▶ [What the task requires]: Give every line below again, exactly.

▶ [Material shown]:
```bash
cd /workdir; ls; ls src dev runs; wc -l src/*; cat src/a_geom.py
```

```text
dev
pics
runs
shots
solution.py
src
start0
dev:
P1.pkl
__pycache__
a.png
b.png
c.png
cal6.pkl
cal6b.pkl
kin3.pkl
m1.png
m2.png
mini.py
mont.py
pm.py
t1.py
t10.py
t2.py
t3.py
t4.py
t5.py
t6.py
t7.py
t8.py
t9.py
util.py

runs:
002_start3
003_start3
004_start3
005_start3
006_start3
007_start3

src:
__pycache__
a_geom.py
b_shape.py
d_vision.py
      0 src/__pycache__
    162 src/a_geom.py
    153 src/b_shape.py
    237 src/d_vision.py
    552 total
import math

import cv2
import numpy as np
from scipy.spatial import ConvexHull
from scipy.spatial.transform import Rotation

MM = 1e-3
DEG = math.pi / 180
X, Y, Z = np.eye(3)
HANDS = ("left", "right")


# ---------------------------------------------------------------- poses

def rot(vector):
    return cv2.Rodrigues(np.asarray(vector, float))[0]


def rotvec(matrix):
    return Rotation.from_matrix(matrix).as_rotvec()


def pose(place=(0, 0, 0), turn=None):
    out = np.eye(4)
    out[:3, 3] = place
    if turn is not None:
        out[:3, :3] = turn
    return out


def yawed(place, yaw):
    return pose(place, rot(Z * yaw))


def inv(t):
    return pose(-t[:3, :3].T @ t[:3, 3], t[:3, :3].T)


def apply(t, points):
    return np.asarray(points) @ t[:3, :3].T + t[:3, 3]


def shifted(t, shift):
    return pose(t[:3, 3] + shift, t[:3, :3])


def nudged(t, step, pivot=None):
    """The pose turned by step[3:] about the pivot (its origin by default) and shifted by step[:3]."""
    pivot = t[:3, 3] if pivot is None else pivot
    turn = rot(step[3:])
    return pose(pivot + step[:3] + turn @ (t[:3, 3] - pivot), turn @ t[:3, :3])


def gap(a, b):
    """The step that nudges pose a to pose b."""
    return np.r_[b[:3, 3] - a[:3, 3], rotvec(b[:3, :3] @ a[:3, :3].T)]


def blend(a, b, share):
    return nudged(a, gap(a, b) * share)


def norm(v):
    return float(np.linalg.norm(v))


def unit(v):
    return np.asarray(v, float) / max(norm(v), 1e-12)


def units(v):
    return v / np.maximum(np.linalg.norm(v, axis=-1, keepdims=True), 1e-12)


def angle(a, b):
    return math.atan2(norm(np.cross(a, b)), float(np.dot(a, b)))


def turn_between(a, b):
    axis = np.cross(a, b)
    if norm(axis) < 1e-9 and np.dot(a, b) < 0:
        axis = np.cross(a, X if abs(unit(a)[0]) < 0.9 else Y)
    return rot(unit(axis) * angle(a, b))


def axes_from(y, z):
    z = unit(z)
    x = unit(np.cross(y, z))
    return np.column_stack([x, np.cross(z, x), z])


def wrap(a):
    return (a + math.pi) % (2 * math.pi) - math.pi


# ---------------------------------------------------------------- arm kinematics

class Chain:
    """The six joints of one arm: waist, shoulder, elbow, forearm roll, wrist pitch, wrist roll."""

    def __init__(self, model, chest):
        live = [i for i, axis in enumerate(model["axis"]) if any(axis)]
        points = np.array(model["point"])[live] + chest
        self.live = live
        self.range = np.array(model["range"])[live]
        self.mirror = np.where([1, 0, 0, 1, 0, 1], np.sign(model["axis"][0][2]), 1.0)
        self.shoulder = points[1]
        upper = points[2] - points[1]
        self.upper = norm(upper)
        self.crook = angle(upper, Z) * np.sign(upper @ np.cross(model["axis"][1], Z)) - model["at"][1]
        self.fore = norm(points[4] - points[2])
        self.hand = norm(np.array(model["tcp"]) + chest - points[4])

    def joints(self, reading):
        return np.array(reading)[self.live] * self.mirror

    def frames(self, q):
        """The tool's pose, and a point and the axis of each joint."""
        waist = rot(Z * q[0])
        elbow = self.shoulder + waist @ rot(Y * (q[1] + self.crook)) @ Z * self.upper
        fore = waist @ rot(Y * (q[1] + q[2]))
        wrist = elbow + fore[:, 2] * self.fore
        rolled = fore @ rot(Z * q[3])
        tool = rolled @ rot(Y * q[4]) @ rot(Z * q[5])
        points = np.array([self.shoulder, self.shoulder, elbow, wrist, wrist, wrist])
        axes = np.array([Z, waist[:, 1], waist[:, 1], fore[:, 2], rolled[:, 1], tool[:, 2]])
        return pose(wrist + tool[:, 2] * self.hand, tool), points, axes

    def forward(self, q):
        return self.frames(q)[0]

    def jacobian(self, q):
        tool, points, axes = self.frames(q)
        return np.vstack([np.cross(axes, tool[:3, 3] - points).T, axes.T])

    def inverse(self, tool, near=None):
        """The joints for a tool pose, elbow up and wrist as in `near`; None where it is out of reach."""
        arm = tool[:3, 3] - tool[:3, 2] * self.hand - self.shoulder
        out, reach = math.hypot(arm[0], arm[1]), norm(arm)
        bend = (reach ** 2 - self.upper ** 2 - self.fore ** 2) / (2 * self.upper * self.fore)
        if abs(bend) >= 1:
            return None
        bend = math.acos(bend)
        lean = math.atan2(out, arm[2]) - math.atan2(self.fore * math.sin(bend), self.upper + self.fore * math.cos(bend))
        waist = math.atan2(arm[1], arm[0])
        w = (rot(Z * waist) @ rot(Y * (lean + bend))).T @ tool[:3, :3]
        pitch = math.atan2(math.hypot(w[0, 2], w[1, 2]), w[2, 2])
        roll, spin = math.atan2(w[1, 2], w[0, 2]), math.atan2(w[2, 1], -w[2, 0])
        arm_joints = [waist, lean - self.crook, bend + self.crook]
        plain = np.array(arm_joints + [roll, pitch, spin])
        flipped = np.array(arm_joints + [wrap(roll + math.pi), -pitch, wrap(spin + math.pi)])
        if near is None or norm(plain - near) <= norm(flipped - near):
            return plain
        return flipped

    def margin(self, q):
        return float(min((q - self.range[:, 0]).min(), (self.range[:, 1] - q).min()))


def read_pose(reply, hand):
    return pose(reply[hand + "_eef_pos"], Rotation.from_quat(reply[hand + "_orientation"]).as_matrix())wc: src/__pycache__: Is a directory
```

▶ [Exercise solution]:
```bash
cd /workdir; ls; ls src dev runs; wc -l src/*; cat src/a_geom.py
```

```text
dev
pics
runs
shots
solution.py
src
start0
dev:
P1.pkl
__pycache__
a.png
b.png
c.png
cal6.pkl
cal6b.pkl
kin3.pkl
m1.png
m2.png
mini.py
mont.py
pm.py
t1.py
t10.py
t2.py
t3.py
t4.py
t5.py
t6.py
t7.py
t8.py
t9.py
util.py

runs:
002_start3
003_start3
004_start3
005_start3
006_start3
007_start3

src:
__pycache__
a_geom.py
b_shape.py
d_vision.py
      0 src/__pycache__
    162 src/a_geom.py
    153 src/b_shape.py
    237 src/d_vision.py
    552 total
import math

import cv2
import numpy as np
from scipy.spatial import ConvexHull
from scipy.spatial.transform import Rotation

MM = 1e-3
DEG = math.pi / 180
X, Y, Z = np.eye(3)
HANDS = ("left", "right")


# ---------------------------------------------------------------- poses

def rot(vector):
    return cv2.Rodrigues(np.asarray(vector, float))[0]


def rotvec(matrix):
    return Rotation.from_matrix(matrix).as_rotvec()


def pose(place=(0, 0, 0), turn=None):
    out = np.eye(4)
    out[:3, 3] = place
    if turn is not None:
        out[:3, :3] = turn
    return out


def yawed(place, yaw):
    return pose(place, rot(Z * yaw))


def inv(t):
    return pose(-t[:3, :3].T @ t[:3, 3], t[:3, :3].T)


def apply(t, points):
    return np.asarray(points) @ t[:3, :3].T + t[:3, 3]


def shifted(t, shift):
    return pose(t[:3, 3] + shift, t[:3, :3])


def nudged(t, step, pivot=None):
    """The pose turned by step[3:] about the pivot (its origin by default) and shifted by step[:3]."""
    pivot = t[:3, 3] if pivot is None else pivot
    turn = rot(step[3:])
    return pose(pivot + step[:3] + turn @ (t[:3, 3] - pivot), turn @ t[:3, :3])


def gap(a, b):
    """The step that nudges pose a to pose b."""
    return np.r_[b[:3, 3] - a[:3, 3], rotvec(b[:3, :3] @ a[:3, :3].T)]


def blend(a, b, share):
    return nudged(a, gap(a, b) * share)


def norm(v):
    return float(np.linalg.norm(v))


def unit(v):
    return np.asarray(v, float) / max(norm(v), 1e-12)


def units(v):
    return v / np.maximum(np.linalg.norm(v, axis=-1, keepdims=True), 1e-12)


def angle(a, b):
    return math.atan2(norm(np.cross(a, b)), float(np.dot(a, b)))


def turn_between(a, b):
    axis = np.cross(a, b)
    if norm(axis) < 1e-9 and np.dot(a, b) < 0:
        axis = np.cross(a, X if abs(unit(a)[0]) < 0.9 else Y)
    return rot(unit(axis) * angle(a, b))


def axes_from(y, z):
    z = unit(z)
    x = unit(np.cross(y, z))
    return np.column_stack([x, np.cross(z, x), z])


def wrap(a):
    return (a + math.pi) % (2 * math.pi) - math.pi


# ---------------------------------------------------------------- arm kinematics

class Chain:
    """The six joints of one arm: waist, shoulder, elbow, forearm roll, wrist pitch, wrist roll."""

    def __init__(self, model, chest):
        live = [i for i, axis in enumerate(model["axis"]) if any(axis)]
        points = np.array(model["point"])[live] + chest
        self.live = live
        self.range = np.array(model["range"])[live]
        self.mirror = np.where([1, 0, 0, 1, 0, 1], np.sign(model["axis"][0][2]), 1.0)
        self.shoulder = points[1]
        upper = points[2] - points[1]
        self.upper = norm(upper)
        self.crook = angle(upper, Z) * np.sign(upper @ np.cross(model["axis"][1], Z)) - model["at"][1]
        self.fore = norm(points[4] - points[2])
        self.hand = norm(np.array(model["tcp"]) + chest - points[4])

    def joints(self, reading):
        return np.array(reading)[self.live] * self.mirror

    def frames(self, q):
        """The tool's pose, and a point and the axis of each joint."""
        waist = rot(Z * q[0])
        elbow = self.shoulder + waist @ rot(Y * (q[1] + self.crook)) @ Z * self.upper
        fore = waist @ rot(Y * (q[1] + q[2]))
        wrist = elbow + fore[:, 2] * self.fore
        rolled = fore @ rot(Z * q[3])
        tool = rolled @ rot(Y * q[4]) @ rot(Z * q[5])
        points = np.array([self.shoulder, self.shoulder, elbow, wrist, wrist, wrist])
        axes = np.array([Z, waist[:, 1], waist[:, 1], fore[:, 2], rolled[:, 1], tool[:, 2]])
        return pose(wrist + tool[:, 2] * self.hand, tool), points, axes

    def forward(self, q):
        return self.frames(q)[0]

    def jacobian(self, q):
        tool, points, axes = self.frames(q)
        return np.vstack([np.cross(axes, tool[:3, 3] - points).T, axes.T])

    def inverse(self, tool, near=None):
        """The joints for a tool pose, elbow up and wrist as in `near`; None where it is out of reach."""
        arm = tool[:3, 3] - tool[:3, 2] * self.hand - self.shoulder
        out, reach = math.hypot(arm[0], arm[1]), norm(arm)
        bend = (reach ** 2 - self.upper ** 2 - self.fore ** 2) / (2 * self.upper * self.fore)
        if abs(bend) >= 1:
            return None
        bend = math.acos(bend)
        lean = math.atan2(out, arm[2]) - math.atan2(self.fore * math.sin(bend), self.upper + self.fore * math.cos(bend))
        waist = math.atan2(arm[1], arm[0])
        w = (rot(Z * waist) @ rot(Y * (lean + bend))).T @ tool[:3, :3]
        pitch = math.atan2(math.hypot(w[0, 2], w[1, 2]), w[2, 2])
        roll, spin = math.atan2(w[1, 2], w[0, 2]), math.atan2(w[2, 1], -w[2, 0])
        arm_joints = [waist, lean - self.crook, bend + self.crook]
        plain = np.array(arm_joints + [roll, pitch, spin])
        flipped = np.array(arm_joints + [wrap(roll + math.pi), -pitch, wrap(spin + math.pi)])
        if near is None or norm(plain - near) <= norm(flipped - near):
            return plain
        return flipped

    def margin(self, q):
        return float(min((q - self.range[:, 0]).min(), (self.range[:, 1] - q).min()))


def read_pose(reply, hand):
    return pose(reply[hand + "_eef_pos"], Rotation.from_quat(reply[hand + "_orientation"]).as_matrix())wc: src/__pycache__: Is a directory
```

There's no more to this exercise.